Sin embargo, en Cádiar y otras aldeas la Navidad se celebraba al viejo
estilo, con bailes que tenían lugar en el ático de las casas, al anochecer. Se
encendían fuegos y los grupos de chicos y chicas asaban castañas y tocaban la
zambomba y, después, bailaban y cantaban formando círculos, cogidos de la mano.

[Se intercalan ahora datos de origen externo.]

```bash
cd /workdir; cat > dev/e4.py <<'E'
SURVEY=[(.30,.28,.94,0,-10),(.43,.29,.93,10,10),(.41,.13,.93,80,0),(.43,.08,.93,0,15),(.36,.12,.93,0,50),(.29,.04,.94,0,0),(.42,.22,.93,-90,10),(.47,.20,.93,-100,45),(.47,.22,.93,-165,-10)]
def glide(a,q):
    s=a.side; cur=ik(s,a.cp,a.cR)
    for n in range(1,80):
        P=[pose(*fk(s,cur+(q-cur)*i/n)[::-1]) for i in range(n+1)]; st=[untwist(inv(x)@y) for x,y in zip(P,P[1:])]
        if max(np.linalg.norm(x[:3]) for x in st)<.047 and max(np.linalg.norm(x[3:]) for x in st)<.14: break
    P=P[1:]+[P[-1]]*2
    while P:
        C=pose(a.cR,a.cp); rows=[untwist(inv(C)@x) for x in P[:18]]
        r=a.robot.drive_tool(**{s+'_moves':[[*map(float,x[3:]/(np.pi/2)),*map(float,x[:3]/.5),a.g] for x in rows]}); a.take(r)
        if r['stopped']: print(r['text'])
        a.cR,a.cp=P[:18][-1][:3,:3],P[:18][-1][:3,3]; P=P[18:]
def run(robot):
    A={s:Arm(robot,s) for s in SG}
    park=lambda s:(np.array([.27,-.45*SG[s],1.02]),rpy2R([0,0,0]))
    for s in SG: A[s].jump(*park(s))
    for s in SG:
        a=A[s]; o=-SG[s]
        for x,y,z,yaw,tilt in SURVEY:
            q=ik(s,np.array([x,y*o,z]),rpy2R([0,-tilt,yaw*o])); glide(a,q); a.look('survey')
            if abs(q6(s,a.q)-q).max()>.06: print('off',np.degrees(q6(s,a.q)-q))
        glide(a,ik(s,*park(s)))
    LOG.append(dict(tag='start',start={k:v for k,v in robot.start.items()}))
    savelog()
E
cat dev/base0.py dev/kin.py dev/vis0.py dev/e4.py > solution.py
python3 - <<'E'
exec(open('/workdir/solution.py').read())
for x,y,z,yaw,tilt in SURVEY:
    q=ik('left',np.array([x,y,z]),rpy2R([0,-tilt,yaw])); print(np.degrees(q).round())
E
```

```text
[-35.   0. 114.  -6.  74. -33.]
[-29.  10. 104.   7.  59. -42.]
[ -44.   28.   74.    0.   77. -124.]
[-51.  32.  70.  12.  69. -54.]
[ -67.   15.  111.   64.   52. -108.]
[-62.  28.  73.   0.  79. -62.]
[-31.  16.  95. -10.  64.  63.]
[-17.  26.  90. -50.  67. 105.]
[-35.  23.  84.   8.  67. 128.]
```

Estos bailes eran conocidos como remelilos
o remolinos. Se volvían a reunir
en la fiesta de la Purificación de la Virgen, el dos de febrero, en la que se
comían rosetas o granos de maíz
tostados, y esto se prolongaba, en las noches en que hacía buen tiempo, hasta
el carnaval. Hubo una época en que también en Yegen se hacían estos bailes,
pero se interrumpieron porque se opinaba que resultaban peligrosos para los
áticos.
Las semanas de la Navidad eran siempre hermosas y soleadas. Las violetas
florecían en los bancales, así como una pequeña planta blanca parecida al
carraspique. El viento permanecía en calma, como siempre. Después, las mujeres
se iban a los bosques de olivos a recoger la última cosecha del año, y poco
tiempo después comenzaban los vientos y las lluvias, que marcaban nuestro
invierno de dos meses. En las calles que corrían por debajo de mi casa florecía
la hiedra, y su olor llegaba hasta mí cada vez que salía a tomar el sol.